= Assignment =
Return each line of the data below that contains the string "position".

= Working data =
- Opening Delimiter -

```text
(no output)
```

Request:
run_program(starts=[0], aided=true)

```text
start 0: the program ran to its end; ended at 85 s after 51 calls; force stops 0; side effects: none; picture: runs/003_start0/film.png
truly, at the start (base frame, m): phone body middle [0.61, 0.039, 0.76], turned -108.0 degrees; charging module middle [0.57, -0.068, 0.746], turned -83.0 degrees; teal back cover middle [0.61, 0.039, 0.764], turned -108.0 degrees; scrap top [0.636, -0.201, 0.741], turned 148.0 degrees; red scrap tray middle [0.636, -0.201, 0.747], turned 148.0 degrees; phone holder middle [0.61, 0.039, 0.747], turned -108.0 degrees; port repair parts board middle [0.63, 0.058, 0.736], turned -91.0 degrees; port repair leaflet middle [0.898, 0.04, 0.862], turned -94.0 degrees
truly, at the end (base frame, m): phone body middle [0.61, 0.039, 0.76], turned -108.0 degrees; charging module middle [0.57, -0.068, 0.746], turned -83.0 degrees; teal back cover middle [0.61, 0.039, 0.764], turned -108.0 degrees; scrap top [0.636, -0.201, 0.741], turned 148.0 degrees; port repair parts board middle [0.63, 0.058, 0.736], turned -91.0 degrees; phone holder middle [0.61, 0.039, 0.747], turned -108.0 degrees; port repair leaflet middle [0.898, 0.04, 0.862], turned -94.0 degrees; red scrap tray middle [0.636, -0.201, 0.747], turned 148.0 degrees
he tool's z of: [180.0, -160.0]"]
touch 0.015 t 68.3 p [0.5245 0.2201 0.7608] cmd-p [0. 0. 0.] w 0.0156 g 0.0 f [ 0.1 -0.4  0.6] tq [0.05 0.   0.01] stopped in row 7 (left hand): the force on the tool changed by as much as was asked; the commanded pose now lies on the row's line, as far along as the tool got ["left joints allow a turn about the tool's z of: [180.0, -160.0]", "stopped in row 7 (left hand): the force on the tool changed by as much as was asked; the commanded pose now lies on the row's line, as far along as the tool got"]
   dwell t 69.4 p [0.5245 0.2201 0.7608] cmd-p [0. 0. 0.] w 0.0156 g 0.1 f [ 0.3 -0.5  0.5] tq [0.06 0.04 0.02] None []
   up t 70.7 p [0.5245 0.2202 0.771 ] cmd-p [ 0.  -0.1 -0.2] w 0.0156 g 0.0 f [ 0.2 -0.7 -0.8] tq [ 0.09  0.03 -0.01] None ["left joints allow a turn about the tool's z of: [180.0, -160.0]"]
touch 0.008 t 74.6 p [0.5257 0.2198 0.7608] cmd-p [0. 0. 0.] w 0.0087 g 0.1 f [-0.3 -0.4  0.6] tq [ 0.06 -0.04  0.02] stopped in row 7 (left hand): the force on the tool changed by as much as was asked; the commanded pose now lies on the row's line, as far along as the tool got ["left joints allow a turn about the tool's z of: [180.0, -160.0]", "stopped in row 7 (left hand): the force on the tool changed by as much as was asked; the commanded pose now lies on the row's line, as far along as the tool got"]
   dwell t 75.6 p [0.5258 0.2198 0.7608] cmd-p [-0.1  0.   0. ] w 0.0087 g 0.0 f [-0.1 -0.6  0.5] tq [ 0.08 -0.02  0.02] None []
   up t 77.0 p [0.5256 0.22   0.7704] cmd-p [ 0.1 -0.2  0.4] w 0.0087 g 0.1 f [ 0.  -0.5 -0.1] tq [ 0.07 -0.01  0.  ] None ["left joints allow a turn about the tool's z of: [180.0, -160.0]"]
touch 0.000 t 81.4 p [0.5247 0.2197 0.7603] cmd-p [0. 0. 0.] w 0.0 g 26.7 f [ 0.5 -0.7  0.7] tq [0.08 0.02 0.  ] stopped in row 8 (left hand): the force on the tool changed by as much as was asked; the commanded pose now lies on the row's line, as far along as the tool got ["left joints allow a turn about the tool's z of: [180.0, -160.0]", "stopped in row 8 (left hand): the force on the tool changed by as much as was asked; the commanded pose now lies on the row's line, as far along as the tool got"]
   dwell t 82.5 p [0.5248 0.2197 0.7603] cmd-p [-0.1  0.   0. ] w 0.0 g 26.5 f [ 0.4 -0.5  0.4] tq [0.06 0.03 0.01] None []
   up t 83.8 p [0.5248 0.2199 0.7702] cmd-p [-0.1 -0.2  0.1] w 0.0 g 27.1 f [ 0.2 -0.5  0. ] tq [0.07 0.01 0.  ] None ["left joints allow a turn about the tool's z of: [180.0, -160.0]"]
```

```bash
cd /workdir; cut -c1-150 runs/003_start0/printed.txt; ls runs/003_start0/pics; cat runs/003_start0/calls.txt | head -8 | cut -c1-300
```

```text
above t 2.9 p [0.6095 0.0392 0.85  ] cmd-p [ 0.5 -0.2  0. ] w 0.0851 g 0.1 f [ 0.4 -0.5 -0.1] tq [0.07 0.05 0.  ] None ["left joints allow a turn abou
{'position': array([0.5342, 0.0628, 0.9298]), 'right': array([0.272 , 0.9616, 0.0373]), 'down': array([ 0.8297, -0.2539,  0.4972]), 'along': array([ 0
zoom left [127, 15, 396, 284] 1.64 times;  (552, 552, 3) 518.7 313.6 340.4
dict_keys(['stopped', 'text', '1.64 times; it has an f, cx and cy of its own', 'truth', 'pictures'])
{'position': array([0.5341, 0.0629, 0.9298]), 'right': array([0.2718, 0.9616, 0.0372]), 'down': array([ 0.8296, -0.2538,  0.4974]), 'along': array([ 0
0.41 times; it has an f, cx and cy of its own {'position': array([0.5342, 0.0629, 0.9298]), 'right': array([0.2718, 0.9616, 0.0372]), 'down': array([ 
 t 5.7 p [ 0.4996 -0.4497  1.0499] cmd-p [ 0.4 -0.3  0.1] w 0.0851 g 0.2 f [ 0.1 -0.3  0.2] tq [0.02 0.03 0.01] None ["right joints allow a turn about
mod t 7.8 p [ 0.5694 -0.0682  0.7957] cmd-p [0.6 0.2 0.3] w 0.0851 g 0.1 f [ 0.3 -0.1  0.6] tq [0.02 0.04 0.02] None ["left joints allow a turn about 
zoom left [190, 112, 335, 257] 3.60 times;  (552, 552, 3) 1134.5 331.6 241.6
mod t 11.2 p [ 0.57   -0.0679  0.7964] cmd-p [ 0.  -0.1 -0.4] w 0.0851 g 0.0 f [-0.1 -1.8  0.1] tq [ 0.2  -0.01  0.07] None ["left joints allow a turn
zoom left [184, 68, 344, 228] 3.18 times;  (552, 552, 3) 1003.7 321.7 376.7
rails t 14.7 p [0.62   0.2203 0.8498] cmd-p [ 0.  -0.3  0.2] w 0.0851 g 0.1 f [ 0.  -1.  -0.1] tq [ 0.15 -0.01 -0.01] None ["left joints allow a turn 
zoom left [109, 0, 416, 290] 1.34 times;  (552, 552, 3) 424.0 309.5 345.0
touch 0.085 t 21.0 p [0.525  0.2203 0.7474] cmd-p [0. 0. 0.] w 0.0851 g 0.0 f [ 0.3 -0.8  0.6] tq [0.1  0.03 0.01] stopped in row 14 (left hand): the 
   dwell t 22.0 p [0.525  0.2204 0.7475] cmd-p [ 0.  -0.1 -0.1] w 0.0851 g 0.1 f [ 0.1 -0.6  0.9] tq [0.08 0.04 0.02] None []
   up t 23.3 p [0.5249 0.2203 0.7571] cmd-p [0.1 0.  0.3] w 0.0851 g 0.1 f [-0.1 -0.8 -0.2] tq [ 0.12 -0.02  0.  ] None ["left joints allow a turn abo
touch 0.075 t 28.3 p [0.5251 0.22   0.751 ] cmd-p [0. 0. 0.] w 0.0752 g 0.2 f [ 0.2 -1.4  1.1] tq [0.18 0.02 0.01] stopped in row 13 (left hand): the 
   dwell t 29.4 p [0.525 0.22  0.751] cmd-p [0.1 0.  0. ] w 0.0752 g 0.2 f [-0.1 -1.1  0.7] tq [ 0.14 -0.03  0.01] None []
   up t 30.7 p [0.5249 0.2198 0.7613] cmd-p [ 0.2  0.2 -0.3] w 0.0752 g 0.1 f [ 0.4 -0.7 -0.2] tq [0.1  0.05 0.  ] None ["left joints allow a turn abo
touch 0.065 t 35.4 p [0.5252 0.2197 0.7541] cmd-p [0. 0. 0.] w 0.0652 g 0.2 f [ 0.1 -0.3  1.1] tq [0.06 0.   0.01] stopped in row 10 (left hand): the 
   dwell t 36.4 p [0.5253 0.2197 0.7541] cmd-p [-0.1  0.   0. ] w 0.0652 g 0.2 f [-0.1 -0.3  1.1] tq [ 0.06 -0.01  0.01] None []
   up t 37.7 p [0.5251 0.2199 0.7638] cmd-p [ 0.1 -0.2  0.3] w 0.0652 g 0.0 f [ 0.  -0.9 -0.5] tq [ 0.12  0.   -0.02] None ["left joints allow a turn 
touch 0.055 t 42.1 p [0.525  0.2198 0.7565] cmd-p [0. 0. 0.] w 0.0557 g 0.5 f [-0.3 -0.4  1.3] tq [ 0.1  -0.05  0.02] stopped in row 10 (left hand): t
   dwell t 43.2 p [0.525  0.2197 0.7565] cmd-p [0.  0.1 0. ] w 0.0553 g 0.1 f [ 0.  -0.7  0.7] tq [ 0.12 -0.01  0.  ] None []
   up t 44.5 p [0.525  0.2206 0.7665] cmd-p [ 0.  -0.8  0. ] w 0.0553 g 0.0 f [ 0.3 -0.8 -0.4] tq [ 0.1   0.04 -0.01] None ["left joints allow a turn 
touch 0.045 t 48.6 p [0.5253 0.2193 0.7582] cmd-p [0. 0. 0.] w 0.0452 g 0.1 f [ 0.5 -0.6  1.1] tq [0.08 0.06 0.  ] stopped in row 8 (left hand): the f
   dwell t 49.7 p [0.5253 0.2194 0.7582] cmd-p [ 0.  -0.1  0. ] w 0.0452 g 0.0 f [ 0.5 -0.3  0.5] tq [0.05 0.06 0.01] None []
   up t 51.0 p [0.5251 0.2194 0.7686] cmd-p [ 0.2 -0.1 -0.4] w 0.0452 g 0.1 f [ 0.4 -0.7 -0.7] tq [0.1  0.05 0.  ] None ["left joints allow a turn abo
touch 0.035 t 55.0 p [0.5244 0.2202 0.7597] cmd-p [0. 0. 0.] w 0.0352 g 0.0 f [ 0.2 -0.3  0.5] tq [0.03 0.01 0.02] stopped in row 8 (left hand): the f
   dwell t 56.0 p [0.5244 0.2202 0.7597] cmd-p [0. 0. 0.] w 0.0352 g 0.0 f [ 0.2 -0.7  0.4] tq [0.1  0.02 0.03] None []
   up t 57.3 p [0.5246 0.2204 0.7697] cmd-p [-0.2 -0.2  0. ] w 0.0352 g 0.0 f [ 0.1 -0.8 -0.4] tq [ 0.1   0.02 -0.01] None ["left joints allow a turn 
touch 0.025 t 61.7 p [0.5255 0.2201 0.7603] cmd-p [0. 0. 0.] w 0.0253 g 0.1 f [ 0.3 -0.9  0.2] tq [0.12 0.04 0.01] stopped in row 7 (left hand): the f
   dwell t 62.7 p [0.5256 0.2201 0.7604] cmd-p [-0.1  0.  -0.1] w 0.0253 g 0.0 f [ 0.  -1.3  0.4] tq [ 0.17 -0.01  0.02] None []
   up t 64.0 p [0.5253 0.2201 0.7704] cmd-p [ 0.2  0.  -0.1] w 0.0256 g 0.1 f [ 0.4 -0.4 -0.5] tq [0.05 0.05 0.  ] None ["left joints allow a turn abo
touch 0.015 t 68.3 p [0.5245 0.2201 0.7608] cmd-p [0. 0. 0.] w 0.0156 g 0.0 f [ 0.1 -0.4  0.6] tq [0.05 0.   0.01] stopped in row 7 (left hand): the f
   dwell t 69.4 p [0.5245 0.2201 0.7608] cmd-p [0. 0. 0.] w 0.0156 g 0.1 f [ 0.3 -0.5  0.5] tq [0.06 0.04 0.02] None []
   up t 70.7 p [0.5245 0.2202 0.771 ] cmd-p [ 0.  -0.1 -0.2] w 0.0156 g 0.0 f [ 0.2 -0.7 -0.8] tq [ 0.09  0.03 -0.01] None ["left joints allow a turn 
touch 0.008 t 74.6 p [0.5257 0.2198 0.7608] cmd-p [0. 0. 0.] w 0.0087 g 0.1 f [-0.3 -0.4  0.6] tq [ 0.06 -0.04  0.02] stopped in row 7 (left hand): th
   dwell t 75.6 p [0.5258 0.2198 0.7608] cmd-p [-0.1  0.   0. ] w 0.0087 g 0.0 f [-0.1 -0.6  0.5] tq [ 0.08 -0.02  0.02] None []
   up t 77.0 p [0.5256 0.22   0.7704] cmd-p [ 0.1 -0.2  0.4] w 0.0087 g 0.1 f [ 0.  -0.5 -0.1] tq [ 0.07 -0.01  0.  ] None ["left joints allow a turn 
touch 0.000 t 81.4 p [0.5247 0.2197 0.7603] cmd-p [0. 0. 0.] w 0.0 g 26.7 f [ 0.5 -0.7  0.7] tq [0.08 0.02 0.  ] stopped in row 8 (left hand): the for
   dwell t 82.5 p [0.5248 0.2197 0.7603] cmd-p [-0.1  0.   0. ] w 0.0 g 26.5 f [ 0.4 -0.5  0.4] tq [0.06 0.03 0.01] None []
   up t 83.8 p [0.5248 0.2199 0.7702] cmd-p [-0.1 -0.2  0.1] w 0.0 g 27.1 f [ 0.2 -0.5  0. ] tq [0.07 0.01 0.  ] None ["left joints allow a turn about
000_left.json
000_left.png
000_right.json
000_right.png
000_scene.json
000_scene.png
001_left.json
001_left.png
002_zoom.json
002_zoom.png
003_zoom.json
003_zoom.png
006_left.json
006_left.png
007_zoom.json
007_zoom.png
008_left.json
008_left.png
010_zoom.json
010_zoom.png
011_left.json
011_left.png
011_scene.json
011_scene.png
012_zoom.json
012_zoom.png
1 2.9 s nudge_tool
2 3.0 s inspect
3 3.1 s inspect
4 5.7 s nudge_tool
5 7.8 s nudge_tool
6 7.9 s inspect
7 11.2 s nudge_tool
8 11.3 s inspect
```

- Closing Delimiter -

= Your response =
{'position': array([0.5342, 0.0628, 0.9298]), 'right': array([0.272 , 0.9616, 0.0373]), 'down': array([ 0.8297, -0.2539,  0.4972]), 'along': array([ 0
{'position': array([0.5341, 0.0629, 0.9298]), 'right': array([0.2718, 0.9616, 0.0372]), 'down': array([ 0.8296, -0.2538,  0.4974]), 'along': array([ 0
0.41 times; it has an f, cx and cy of its own {'position': array([0.5342, 0.0629, 0.9298]), 'right': array([0.2718, 0.9616, 0.0372]), 'down': array([ 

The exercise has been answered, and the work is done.